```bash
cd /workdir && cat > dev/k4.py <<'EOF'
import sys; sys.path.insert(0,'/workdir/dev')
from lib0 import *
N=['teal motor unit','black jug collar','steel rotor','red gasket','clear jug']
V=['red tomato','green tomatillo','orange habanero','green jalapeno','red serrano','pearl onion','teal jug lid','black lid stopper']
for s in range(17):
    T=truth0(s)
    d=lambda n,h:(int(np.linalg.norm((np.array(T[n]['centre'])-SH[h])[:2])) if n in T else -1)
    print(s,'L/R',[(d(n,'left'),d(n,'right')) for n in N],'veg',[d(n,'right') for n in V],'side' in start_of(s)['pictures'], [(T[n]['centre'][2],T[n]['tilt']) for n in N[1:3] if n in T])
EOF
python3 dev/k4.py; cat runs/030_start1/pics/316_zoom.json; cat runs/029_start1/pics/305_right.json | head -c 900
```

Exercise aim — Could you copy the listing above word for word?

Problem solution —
```bash
cd /workdir && cat > dev/k4.py <<'EOF'
import sys; sys.path.insert(0,'/workdir/dev')
from lib0 import *
N=['teal motor unit','black jug collar','steel rotor','red gasket','clear jug']
V=['red tomato','green tomatillo','orange habanero','green jalapeno','red serrano','pearl onion','teal jug lid','black lid stopper']
for s in range(17):
    T=truth0(s)
    d=lambda n,h:(int(np.linalg.norm((np.array(T[n]['centre'])-SH[h])[:2])) if n in T else -1)
    print(s,'L/R',[(d(n,'left'),d(n,'right')) for n in N],'veg',[d(n,'right') for n in V],'side' in start_of(s)['pictures'], [(T[n]['centre'][2],T[n]['tilt']) for n in N[1:3] if n in T])
EOF
python3 dev/k4.py; cat runs/030_start1/pics/316_zoom.json; cat runs/029_start1/pics/305_right.json | head -c 900
```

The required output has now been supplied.